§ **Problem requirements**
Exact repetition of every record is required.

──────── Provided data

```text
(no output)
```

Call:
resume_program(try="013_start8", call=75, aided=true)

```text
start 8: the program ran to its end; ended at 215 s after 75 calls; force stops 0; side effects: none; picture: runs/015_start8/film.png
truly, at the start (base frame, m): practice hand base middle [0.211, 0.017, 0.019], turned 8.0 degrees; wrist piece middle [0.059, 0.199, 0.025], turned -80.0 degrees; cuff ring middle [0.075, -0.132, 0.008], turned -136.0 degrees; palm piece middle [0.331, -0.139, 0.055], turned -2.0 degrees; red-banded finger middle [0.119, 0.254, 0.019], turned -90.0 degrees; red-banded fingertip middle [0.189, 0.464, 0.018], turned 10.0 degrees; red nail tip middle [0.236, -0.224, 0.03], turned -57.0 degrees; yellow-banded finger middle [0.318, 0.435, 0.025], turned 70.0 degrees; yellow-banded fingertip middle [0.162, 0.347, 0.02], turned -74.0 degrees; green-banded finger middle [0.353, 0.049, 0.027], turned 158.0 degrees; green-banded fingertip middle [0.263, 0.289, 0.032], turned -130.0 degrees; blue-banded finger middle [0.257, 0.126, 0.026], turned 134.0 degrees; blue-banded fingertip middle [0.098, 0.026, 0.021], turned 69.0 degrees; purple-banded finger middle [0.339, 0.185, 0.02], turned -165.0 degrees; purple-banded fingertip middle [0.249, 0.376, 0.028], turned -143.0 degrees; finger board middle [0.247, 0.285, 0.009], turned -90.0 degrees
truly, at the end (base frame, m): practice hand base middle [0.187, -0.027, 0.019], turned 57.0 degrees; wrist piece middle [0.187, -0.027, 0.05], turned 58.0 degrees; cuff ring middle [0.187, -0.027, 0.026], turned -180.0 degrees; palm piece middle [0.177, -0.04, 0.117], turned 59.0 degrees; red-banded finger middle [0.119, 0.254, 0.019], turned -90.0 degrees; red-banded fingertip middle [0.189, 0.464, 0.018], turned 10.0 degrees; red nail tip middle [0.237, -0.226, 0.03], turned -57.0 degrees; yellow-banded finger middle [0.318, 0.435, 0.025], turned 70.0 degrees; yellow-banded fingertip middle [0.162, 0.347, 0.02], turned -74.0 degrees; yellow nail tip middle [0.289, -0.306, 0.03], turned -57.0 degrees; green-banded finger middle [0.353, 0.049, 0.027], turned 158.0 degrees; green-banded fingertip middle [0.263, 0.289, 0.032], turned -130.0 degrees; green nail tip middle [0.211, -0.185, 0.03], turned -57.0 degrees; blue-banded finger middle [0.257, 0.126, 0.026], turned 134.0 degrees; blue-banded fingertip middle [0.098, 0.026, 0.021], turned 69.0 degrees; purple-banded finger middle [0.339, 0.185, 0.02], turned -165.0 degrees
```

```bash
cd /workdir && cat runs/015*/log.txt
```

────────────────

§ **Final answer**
```text
(no output)
```

Call:
resume_program(try="013_start8", call=75, aided=true)

```text
start 8: the program ran to its end; ended at 215 s after 75 calls; force stops 0; side effects: none; picture: runs/015_start8/film.png
truly, at the start (base frame, m): practice hand base middle [0.211, 0.017, 0.019], turned 8.0 degrees; wrist piece middle [0.059, 0.199, 0.025], turned -80.0 degrees; cuff ring middle [0.075, -0.132, 0.008], turned -136.0 degrees; palm piece middle [0.331, -0.139, 0.055], turned -2.0 degrees; red-banded finger middle [0.119, 0.254, 0.019], turned -90.0 degrees; red-banded fingertip middle [0.189, 0.464, 0.018], turned 10.0 degrees; red nail tip middle [0.236, -0.224, 0.03], turned -57.0 degrees; yellow-banded finger middle [0.318, 0.435, 0.025], turned 70.0 degrees; yellow-banded fingertip middle [0.162, 0.347, 0.02], turned -74.0 degrees; green-banded finger middle [0.353, 0.049, 0.027], turned 158.0 degrees; green-banded fingertip middle [0.263, 0.289, 0.032], turned -130.0 degrees; blue-banded finger middle [0.257, 0.126, 0.026], turned 134.0 degrees; blue-banded fingertip middle [0.098, 0.026, 0.021], turned 69.0 degrees; purple-banded finger middle [0.339, 0.185, 0.02], turned -165.0 degrees; purple-banded fingertip middle [0.249, 0.376, 0.028], turned -143.0 degrees; finger board middle [0.247, 0.285, 0.009], turned -90.0 degrees
truly, at the end (base frame, m): practice hand base middle [0.187, -0.027, 0.019], turned 57.0 degrees; wrist piece middle [0.187, -0.027, 0.05], turned 58.0 degrees; cuff ring middle [0.187, -0.027, 0.026], turned -180.0 degrees; palm piece middle [0.177, -0.04, 0.117], turned 59.0 degrees; red-banded finger middle [0.119, 0.254, 0.019], turned -90.0 degrees; red-banded fingertip middle [0.189, 0.464, 0.018], turned 10.0 degrees; red nail tip middle [0.237, -0.226, 0.03], turned -57.0 degrees; yellow-banded finger middle [0.318, 0.435, 0.025], turned 70.0 degrees; yellow-banded fingertip middle [0.162, 0.347, 0.02], turned -74.0 degrees; yellow nail tip middle [0.289, -0.306, 0.03], turned -57.0 degrees; green-banded finger middle [0.353, 0.049, 0.027], turned 158.0 degrees; green-banded fingertip middle [0.263, 0.289, 0.032], turned -130.0 degrees; green nail tip middle [0.211, -0.185, 0.03], turned -57.0 degrees; blue-banded finger middle [0.257, 0.126, 0.026], turned 134.0 degrees; blue-banded fingertip middle [0.098, 0.026, 0.021], turned 69.0 degrees; purple-banded finger middle [0.339, 0.185, 0.02], turned -165.0 degrees
```

```bash
cd /workdir && cat runs/015*/log.txt
```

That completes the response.